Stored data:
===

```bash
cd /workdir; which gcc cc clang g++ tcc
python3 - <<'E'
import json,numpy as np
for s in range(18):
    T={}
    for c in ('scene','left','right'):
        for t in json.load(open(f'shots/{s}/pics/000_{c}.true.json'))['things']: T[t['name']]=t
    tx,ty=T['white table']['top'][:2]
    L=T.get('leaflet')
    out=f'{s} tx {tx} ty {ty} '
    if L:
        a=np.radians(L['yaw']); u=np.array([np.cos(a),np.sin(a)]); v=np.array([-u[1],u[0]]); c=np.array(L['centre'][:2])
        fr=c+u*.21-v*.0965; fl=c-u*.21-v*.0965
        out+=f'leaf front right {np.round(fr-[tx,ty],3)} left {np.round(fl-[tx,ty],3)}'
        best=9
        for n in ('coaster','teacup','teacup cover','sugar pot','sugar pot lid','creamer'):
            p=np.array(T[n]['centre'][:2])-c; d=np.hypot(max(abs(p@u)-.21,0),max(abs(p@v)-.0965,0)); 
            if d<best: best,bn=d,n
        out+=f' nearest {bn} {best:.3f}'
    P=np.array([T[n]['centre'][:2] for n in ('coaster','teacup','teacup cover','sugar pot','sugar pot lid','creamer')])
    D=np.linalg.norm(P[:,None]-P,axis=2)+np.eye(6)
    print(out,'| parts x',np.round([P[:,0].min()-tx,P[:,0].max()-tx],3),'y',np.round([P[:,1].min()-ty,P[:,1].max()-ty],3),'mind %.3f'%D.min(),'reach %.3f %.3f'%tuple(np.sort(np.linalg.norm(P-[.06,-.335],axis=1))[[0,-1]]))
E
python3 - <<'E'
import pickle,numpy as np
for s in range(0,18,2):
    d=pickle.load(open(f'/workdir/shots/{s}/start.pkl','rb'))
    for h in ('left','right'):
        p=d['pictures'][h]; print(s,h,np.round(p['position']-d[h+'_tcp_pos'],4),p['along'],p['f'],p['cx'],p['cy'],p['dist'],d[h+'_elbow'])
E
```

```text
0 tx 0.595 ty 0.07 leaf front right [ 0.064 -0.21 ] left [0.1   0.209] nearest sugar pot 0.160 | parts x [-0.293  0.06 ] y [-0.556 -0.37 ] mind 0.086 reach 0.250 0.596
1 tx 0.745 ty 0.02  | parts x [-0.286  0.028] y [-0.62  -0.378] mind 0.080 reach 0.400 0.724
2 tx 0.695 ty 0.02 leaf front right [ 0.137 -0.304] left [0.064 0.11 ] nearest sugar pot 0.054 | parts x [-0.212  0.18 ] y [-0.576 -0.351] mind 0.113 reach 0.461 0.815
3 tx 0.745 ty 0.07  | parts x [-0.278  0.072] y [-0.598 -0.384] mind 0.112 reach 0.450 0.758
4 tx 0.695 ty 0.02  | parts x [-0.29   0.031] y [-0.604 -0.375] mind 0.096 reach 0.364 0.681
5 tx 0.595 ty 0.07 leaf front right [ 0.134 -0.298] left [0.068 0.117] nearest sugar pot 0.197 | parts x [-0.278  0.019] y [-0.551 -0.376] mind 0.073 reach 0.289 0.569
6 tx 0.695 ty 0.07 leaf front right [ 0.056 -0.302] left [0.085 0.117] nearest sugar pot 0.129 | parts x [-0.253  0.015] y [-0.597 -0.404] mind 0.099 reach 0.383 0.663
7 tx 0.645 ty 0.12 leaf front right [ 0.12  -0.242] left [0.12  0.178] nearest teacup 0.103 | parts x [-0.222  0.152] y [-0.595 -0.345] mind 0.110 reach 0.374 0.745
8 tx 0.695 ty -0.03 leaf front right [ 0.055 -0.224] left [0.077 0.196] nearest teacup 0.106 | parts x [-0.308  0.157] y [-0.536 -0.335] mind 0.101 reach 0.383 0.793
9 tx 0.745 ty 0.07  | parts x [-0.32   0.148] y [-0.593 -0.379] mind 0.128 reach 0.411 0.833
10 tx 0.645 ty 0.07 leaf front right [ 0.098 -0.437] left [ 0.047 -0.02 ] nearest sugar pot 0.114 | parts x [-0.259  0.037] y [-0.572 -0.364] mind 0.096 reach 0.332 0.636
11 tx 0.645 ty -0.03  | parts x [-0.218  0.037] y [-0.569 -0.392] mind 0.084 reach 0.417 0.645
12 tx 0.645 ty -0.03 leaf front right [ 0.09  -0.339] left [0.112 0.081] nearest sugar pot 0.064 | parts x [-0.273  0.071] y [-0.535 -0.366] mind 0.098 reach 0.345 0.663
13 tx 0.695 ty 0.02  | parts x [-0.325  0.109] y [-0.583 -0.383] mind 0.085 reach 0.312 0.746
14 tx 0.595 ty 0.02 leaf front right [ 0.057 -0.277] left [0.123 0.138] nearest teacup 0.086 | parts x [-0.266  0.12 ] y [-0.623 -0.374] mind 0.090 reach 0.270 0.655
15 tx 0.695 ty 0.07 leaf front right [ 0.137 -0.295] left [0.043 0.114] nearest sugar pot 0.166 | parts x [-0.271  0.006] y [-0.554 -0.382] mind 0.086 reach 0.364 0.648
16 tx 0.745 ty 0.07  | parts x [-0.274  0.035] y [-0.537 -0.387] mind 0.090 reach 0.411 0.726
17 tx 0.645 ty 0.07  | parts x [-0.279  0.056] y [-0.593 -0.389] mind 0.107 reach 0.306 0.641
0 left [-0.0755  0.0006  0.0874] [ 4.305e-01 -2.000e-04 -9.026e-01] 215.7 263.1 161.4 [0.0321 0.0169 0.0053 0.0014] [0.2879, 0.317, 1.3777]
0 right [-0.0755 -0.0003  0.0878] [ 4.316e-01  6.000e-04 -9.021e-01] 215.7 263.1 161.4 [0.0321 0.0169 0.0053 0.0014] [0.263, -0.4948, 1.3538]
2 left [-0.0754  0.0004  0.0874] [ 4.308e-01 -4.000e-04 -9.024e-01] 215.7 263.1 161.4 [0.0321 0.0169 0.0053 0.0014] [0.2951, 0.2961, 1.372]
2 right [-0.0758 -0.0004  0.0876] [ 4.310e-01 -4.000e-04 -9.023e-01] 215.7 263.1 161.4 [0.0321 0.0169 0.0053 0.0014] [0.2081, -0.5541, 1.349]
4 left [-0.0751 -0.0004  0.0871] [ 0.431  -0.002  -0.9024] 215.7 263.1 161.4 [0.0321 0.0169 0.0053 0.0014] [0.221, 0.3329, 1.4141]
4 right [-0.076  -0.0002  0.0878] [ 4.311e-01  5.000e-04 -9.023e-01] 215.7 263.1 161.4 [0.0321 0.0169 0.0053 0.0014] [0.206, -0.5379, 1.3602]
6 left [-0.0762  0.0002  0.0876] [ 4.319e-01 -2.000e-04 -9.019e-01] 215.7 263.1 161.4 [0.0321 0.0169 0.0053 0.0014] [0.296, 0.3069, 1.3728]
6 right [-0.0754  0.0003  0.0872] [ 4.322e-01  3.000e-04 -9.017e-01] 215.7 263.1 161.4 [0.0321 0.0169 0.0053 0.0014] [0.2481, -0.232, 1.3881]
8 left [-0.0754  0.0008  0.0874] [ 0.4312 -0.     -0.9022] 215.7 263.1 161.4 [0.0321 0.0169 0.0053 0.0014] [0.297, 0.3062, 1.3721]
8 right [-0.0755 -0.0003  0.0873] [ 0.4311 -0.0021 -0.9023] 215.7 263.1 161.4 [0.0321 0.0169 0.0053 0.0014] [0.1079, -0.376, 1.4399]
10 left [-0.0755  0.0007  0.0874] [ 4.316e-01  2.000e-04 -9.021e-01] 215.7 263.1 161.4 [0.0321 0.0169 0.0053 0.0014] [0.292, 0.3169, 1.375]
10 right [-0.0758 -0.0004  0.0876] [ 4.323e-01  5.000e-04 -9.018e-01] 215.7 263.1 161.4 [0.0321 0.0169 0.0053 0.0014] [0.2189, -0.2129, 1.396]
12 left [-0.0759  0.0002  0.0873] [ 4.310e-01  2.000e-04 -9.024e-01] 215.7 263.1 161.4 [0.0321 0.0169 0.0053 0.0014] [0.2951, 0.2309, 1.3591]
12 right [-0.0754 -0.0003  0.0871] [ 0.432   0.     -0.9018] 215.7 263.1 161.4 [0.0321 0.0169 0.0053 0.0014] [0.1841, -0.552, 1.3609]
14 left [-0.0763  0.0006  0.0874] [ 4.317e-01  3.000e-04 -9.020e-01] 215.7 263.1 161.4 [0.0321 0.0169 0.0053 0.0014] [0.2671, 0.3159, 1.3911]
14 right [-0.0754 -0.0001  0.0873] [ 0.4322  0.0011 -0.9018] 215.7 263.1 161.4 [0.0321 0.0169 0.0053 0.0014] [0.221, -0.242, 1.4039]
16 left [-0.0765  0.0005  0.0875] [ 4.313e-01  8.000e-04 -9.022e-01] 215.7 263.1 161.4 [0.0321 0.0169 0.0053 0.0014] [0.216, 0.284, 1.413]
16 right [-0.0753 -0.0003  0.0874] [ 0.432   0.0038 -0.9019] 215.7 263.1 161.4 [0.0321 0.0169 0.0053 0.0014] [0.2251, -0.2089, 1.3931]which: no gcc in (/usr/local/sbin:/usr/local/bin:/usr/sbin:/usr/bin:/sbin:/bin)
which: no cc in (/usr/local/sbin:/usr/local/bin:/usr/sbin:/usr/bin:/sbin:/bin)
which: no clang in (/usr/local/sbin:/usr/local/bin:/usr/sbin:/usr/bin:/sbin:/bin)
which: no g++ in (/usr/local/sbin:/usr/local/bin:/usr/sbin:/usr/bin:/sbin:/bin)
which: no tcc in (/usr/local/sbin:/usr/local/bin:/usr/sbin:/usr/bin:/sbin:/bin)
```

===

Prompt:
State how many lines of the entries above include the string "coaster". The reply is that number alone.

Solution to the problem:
2